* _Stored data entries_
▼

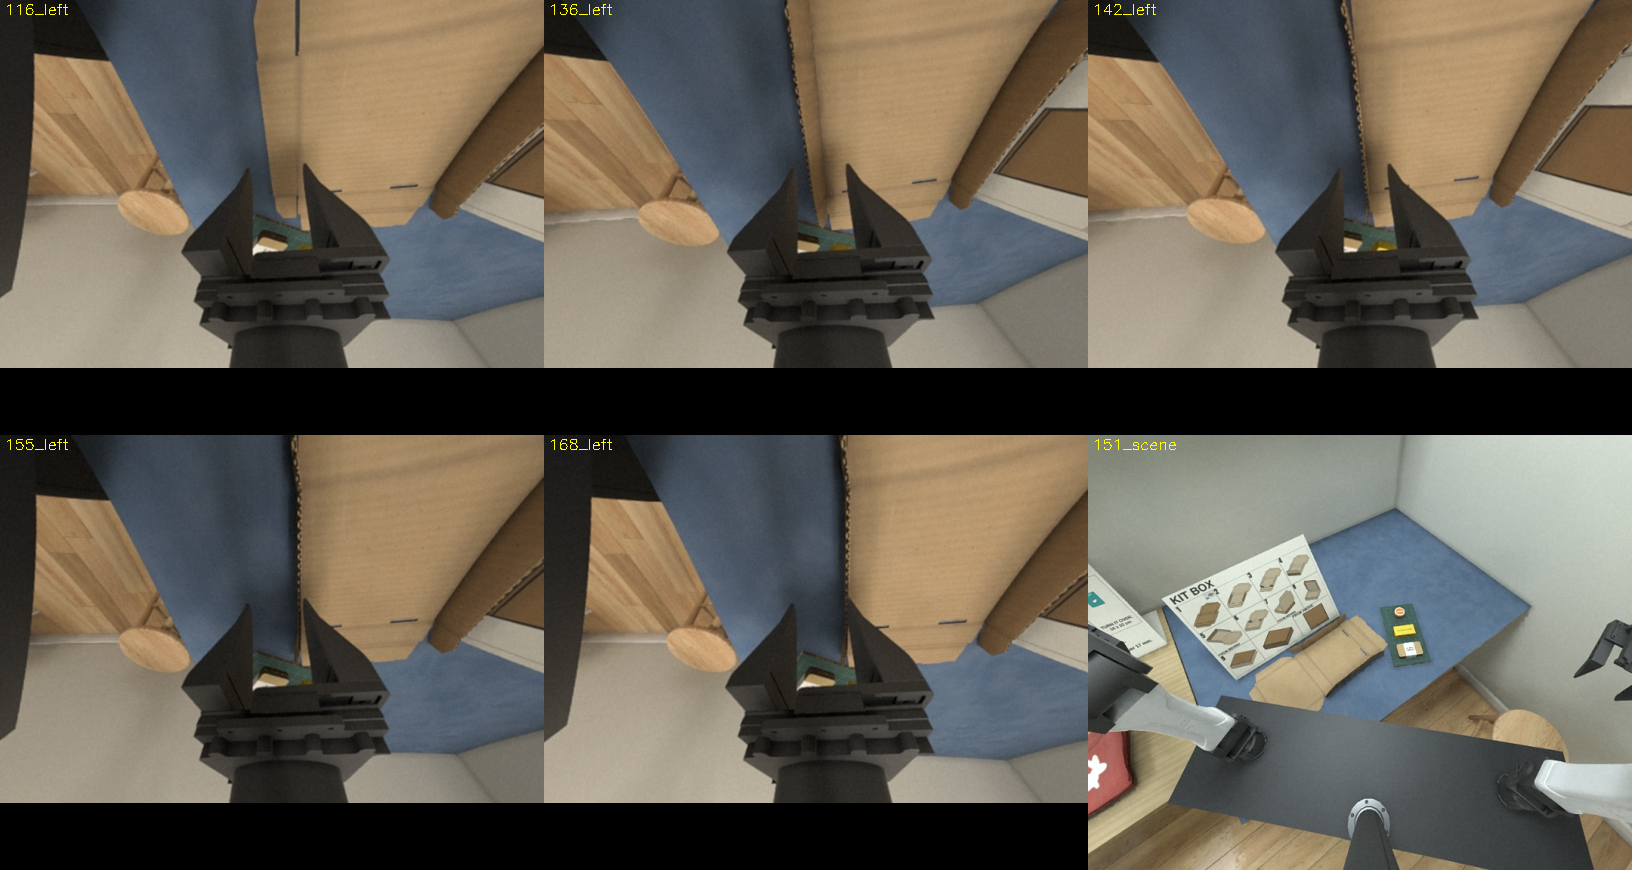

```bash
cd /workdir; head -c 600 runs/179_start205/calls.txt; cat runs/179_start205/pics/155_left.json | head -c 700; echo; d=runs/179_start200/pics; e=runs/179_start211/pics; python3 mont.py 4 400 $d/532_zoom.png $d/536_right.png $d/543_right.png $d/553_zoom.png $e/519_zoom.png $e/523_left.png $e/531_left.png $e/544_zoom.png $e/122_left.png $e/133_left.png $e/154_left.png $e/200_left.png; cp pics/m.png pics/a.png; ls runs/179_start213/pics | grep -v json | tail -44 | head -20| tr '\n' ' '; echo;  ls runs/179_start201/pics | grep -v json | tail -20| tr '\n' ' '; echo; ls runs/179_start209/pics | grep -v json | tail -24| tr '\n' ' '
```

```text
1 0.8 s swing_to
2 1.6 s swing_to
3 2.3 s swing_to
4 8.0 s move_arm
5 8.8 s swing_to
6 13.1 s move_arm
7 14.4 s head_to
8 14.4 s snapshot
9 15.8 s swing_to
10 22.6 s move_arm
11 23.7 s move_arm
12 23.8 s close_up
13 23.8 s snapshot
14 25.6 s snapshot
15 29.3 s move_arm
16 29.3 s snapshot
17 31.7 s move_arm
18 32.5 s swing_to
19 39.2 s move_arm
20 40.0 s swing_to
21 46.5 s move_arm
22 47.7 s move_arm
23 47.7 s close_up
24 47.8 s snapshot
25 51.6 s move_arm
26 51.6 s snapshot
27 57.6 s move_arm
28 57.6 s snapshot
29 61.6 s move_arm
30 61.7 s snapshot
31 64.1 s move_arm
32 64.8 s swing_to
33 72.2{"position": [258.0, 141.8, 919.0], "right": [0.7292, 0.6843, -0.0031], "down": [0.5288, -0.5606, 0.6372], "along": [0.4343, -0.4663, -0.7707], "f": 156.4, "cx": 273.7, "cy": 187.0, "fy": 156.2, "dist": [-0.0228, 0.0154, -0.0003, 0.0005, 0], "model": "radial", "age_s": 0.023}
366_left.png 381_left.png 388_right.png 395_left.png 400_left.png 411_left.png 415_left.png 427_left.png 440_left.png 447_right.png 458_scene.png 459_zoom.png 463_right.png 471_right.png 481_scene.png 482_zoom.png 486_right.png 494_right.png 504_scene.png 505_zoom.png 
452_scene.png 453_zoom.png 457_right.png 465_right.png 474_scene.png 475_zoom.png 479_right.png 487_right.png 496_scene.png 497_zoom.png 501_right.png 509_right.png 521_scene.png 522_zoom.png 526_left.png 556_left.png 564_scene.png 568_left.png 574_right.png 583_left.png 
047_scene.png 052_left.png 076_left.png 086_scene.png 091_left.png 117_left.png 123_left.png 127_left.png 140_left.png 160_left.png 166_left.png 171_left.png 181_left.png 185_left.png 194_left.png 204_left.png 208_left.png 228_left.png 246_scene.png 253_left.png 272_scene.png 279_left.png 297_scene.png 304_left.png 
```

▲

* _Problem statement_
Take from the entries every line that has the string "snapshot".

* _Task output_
8 14.4 s snapshot
13 23.8 s snapshot
14 25.6 s snapshot
16 29.3 s snapshot
24 47.8 s snapshot
26 51.6 s snapshot
28 57.6 s snapshot
30 61.7 s snapshot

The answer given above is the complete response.